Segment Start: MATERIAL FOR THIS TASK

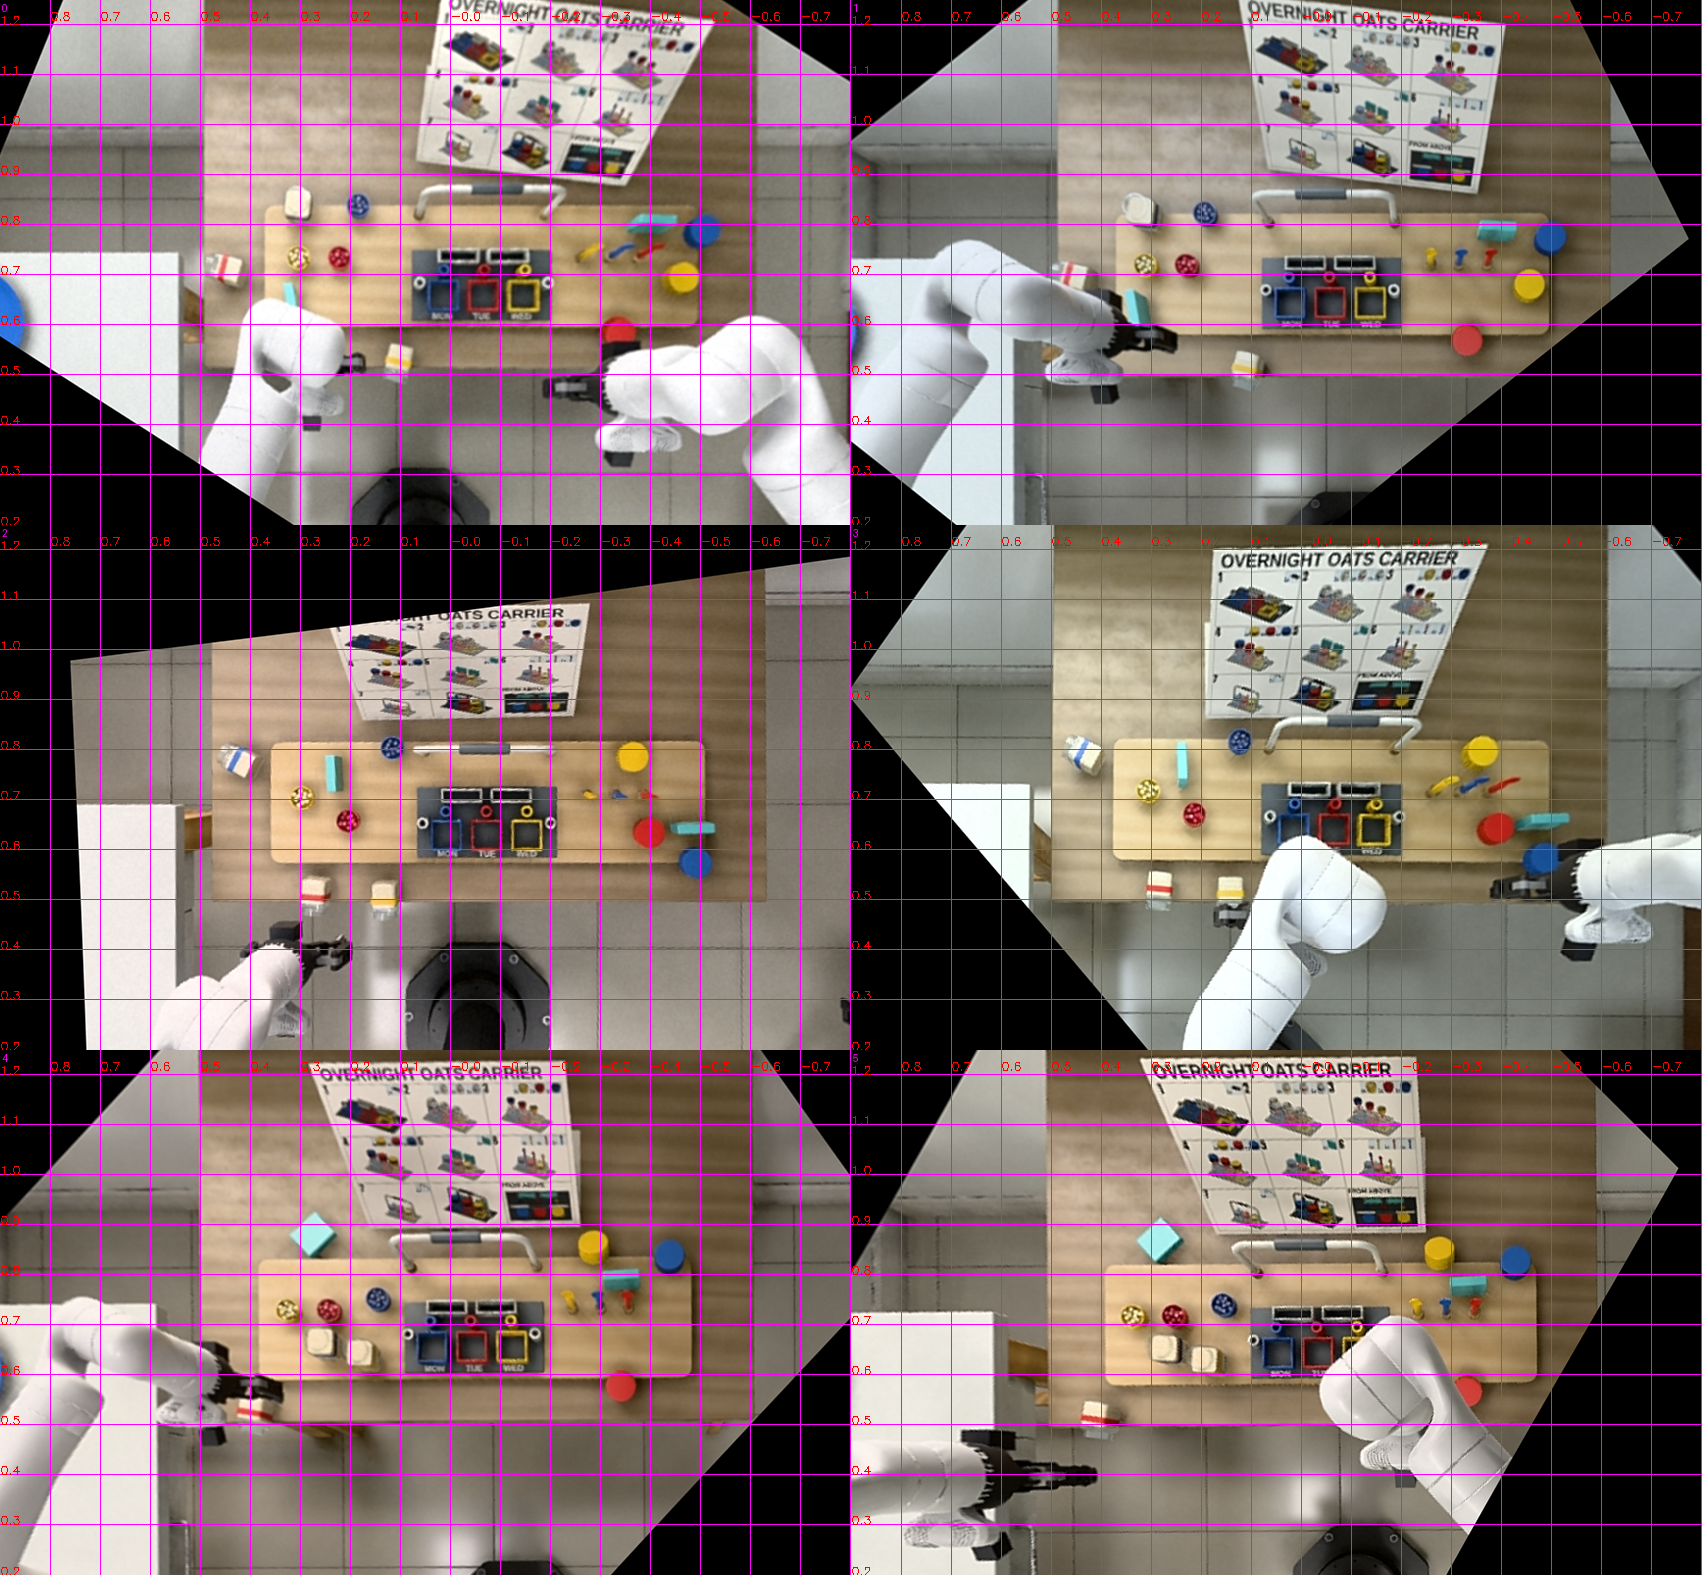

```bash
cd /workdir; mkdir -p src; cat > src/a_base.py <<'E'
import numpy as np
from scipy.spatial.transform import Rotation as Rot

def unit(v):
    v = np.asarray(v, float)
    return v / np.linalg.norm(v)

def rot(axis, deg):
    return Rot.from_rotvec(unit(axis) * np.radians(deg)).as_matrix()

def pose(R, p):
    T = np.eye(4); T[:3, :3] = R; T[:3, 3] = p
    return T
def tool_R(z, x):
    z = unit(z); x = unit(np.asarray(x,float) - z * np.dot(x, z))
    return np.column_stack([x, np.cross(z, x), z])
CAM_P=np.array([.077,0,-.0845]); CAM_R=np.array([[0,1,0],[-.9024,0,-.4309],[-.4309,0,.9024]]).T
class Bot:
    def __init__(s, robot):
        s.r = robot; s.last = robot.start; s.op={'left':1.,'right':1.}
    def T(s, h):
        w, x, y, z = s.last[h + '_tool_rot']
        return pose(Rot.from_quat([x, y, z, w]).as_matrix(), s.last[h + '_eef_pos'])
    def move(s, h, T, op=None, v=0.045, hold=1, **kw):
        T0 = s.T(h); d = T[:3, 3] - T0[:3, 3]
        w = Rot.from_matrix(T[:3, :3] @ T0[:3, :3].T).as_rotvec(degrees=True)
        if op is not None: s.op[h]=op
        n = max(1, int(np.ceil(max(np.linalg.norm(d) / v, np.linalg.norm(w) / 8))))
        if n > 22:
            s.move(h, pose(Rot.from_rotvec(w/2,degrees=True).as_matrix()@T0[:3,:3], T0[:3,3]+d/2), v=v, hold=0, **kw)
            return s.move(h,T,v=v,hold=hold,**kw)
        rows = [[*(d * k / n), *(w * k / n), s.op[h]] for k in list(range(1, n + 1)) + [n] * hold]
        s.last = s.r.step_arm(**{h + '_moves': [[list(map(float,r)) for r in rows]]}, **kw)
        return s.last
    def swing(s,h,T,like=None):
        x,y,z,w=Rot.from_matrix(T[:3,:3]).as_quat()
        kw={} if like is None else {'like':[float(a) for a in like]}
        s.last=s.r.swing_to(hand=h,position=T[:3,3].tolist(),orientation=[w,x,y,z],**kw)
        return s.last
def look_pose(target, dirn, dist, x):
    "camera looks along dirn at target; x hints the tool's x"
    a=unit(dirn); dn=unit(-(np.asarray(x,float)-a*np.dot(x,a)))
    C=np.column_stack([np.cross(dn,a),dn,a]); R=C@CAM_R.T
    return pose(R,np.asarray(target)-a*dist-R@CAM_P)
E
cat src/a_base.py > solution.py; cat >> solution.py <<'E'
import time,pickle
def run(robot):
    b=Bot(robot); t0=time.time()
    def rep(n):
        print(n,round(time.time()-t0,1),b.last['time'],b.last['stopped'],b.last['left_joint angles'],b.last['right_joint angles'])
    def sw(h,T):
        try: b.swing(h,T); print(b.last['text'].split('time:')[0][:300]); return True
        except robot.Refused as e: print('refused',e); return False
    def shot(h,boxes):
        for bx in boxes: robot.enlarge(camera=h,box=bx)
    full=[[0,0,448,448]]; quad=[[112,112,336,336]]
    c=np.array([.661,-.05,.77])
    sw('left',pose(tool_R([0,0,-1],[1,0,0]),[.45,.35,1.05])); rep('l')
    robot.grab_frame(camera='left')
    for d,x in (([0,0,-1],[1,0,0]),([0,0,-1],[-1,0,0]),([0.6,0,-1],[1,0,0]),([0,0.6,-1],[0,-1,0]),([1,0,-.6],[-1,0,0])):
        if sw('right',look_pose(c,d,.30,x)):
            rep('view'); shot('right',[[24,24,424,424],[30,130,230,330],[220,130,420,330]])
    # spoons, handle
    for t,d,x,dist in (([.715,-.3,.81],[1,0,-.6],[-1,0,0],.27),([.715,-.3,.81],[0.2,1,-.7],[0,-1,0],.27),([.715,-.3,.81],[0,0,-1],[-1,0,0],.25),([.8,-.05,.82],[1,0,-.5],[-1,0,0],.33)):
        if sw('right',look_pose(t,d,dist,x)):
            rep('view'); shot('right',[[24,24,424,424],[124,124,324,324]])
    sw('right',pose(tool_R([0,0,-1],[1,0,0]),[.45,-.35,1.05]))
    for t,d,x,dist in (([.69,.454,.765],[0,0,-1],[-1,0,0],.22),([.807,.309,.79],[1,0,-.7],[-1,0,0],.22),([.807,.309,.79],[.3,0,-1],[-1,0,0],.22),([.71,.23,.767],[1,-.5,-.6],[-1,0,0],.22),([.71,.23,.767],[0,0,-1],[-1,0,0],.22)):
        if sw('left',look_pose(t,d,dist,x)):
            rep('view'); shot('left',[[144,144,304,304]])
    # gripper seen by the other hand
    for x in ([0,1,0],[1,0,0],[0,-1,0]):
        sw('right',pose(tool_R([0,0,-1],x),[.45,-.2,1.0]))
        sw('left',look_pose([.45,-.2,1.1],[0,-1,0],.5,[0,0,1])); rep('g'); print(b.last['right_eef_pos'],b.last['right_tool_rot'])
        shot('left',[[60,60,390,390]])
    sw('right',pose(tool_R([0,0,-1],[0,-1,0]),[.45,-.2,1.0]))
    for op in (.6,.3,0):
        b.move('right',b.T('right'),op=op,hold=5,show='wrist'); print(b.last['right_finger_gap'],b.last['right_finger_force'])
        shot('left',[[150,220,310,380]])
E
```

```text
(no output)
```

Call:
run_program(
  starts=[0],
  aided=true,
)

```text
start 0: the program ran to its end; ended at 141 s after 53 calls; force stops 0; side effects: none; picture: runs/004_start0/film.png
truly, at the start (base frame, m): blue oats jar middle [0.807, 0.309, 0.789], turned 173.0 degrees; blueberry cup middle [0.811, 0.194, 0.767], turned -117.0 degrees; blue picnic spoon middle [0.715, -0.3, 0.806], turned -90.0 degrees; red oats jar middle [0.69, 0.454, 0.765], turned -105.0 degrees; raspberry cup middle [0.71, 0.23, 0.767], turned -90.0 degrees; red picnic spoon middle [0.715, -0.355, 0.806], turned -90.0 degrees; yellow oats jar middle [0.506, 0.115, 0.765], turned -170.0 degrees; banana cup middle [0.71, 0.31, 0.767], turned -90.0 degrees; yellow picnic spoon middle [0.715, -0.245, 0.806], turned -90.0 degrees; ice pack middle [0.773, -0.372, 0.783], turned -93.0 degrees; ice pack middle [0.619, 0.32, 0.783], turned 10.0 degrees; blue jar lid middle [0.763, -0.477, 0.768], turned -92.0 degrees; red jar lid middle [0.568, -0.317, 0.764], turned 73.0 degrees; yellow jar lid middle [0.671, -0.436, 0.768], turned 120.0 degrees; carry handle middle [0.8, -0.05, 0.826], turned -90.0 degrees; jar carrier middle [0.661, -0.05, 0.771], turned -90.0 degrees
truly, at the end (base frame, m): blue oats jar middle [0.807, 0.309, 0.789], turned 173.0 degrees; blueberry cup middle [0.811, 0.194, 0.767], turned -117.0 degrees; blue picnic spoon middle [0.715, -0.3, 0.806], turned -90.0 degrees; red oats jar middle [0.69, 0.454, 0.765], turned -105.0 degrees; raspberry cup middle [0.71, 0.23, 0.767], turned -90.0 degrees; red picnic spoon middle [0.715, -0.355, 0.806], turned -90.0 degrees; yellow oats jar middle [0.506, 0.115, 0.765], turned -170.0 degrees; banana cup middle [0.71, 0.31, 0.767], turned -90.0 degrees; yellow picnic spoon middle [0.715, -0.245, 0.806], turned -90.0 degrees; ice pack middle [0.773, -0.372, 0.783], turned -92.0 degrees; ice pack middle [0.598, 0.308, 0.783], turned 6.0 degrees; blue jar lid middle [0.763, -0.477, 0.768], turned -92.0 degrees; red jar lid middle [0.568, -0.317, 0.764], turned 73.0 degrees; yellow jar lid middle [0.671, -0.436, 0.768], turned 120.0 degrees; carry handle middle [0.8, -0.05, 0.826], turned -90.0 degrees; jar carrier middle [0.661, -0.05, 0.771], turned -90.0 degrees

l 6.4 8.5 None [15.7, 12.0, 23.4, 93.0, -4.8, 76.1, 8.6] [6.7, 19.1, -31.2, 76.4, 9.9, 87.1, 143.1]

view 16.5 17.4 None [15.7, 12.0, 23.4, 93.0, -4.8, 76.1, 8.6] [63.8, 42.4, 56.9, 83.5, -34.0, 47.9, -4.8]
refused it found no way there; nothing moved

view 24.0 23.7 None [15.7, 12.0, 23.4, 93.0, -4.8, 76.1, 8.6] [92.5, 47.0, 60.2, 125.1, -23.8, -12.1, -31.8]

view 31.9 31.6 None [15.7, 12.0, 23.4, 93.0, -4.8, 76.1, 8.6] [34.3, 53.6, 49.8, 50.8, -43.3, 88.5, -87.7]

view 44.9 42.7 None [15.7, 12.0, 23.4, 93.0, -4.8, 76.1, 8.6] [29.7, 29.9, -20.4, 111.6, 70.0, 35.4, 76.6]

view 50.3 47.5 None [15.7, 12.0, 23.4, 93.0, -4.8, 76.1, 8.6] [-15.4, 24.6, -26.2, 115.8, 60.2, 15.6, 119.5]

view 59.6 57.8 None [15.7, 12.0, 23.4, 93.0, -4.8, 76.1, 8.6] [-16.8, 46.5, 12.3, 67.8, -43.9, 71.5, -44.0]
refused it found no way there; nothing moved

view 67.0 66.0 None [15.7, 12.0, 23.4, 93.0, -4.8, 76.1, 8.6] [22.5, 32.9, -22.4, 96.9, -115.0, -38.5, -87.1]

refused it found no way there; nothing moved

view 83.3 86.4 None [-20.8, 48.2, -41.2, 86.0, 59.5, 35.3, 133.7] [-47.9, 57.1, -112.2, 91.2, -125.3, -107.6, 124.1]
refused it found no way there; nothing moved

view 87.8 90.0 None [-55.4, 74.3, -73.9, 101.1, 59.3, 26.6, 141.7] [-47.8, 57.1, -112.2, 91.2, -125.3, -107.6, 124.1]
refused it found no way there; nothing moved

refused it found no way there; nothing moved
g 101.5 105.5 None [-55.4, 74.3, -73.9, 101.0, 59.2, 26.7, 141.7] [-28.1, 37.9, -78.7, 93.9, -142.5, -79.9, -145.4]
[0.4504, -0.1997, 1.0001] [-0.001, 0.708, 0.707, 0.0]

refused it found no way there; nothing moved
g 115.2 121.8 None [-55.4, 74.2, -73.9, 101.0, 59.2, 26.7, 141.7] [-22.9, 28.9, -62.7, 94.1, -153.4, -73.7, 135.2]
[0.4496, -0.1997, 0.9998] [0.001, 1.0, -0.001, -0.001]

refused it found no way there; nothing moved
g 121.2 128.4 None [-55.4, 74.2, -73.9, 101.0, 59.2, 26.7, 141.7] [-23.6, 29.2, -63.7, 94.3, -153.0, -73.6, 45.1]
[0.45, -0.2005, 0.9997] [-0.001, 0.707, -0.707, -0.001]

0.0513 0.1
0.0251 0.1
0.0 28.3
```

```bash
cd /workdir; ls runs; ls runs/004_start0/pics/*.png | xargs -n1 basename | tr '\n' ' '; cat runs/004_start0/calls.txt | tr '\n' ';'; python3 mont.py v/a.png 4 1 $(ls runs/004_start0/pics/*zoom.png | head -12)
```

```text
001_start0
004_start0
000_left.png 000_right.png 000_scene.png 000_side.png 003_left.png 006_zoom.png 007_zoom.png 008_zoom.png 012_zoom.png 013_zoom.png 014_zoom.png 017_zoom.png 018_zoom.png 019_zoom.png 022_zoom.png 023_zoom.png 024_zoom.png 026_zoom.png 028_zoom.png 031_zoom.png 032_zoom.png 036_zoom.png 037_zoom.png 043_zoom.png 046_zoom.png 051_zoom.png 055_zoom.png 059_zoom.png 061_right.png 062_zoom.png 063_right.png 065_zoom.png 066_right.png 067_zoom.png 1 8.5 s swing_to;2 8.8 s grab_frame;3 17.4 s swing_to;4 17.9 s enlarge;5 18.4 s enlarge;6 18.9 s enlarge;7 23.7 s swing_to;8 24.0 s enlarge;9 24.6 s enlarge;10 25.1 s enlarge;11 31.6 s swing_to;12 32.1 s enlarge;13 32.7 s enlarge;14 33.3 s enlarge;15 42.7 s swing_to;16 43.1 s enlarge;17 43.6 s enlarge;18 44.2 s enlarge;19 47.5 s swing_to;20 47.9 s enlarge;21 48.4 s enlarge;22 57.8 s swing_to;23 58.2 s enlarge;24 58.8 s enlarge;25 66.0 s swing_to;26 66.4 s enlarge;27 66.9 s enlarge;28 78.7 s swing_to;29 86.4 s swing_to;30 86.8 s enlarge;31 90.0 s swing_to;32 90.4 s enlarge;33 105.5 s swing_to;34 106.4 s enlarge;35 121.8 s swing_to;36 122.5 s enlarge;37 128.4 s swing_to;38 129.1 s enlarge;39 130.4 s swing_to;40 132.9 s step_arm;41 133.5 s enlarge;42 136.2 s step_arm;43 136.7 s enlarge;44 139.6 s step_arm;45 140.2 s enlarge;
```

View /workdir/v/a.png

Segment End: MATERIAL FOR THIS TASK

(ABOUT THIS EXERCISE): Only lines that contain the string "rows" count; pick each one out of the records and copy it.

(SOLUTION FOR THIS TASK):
        rows = [[*(d * k / n), *(w * k / n), s.op[h]] for k in list(range(1, n + 1)) + [n] * hold]
        s.last = s.r.step_arm(**{h + '_moves': [[list(map(float,r)) for r in rows]]}, **kw)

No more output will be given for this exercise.